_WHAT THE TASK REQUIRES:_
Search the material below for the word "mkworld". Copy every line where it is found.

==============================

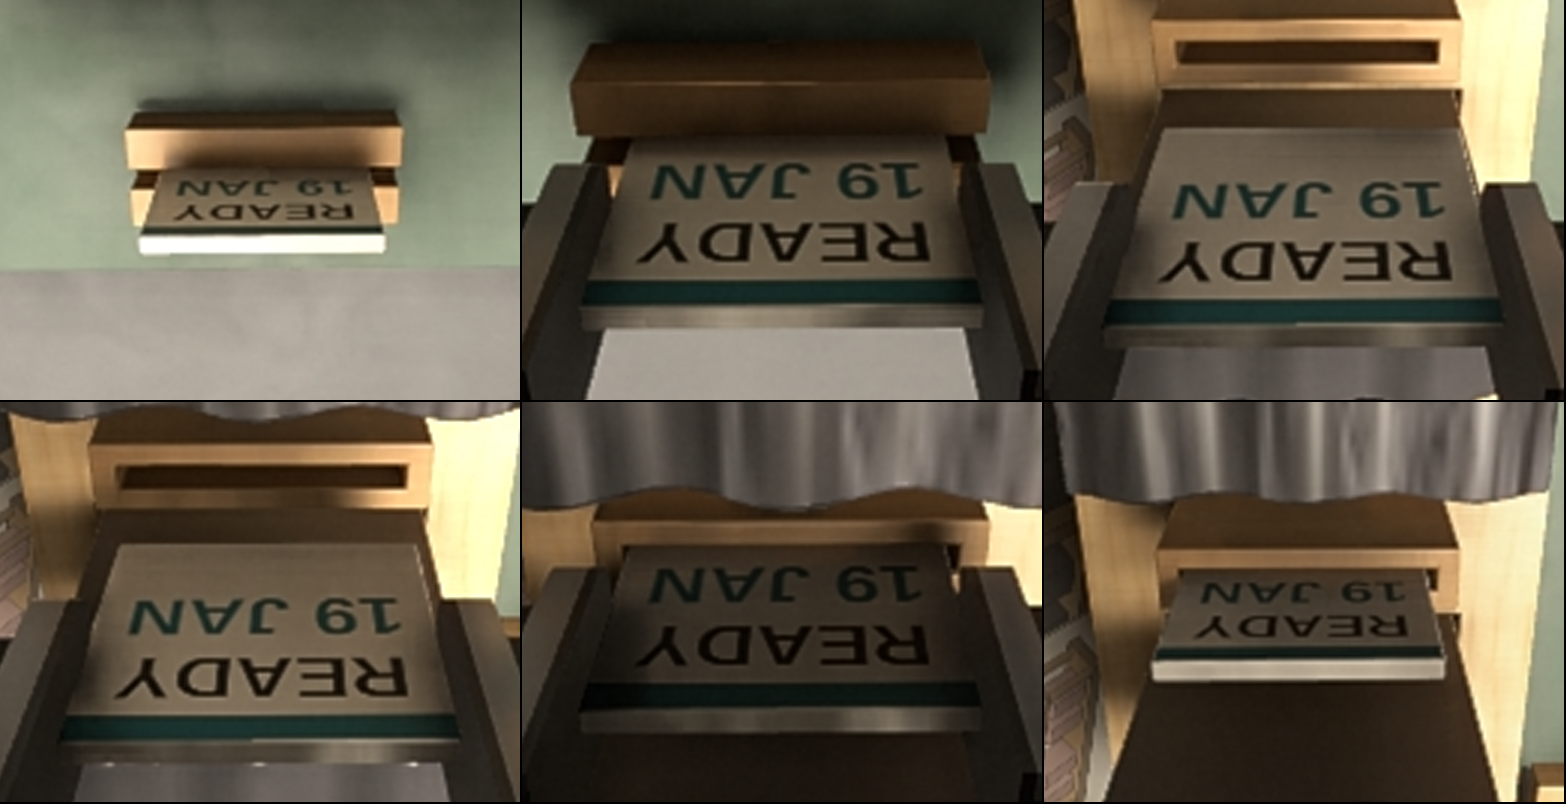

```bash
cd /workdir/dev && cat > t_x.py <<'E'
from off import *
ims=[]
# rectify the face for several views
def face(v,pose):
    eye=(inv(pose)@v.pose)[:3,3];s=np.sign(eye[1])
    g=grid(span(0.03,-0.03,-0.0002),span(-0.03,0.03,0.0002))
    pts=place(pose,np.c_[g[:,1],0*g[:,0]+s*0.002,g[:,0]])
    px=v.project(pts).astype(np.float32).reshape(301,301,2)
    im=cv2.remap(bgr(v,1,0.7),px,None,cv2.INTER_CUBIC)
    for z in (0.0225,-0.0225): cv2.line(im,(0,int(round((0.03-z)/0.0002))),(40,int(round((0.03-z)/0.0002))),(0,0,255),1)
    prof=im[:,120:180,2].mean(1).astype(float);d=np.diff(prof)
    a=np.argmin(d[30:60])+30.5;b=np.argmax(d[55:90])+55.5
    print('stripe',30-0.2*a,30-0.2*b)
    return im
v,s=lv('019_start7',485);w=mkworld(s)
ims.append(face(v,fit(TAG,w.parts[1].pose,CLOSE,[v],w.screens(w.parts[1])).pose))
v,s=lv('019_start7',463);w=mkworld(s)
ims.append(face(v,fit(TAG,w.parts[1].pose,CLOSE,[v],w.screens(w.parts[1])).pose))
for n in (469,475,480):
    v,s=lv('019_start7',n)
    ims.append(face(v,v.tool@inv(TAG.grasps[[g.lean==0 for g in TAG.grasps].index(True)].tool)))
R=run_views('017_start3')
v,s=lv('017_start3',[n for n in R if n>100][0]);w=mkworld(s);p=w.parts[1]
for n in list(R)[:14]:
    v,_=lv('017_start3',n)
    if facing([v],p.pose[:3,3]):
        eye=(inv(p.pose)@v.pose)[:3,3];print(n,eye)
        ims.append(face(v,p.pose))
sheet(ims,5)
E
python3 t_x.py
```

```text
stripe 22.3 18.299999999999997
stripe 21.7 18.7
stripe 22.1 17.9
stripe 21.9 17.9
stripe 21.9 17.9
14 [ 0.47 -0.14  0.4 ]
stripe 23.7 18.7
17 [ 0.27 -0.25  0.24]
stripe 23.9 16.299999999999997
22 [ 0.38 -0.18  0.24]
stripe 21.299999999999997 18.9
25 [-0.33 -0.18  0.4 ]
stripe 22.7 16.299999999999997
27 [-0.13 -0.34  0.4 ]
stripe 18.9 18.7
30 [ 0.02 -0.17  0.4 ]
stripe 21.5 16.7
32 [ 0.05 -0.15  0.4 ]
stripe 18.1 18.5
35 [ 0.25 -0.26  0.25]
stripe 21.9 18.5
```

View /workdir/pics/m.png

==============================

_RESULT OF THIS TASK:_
v,s=lv('019_start7',485);w=mkworld(s)
v,s=lv('019_start7',463);w=mkworld(s)
v,s=lv('017_start3',[n for n in R if n>100][0]);w=mkworld(s);p=w.parts[1]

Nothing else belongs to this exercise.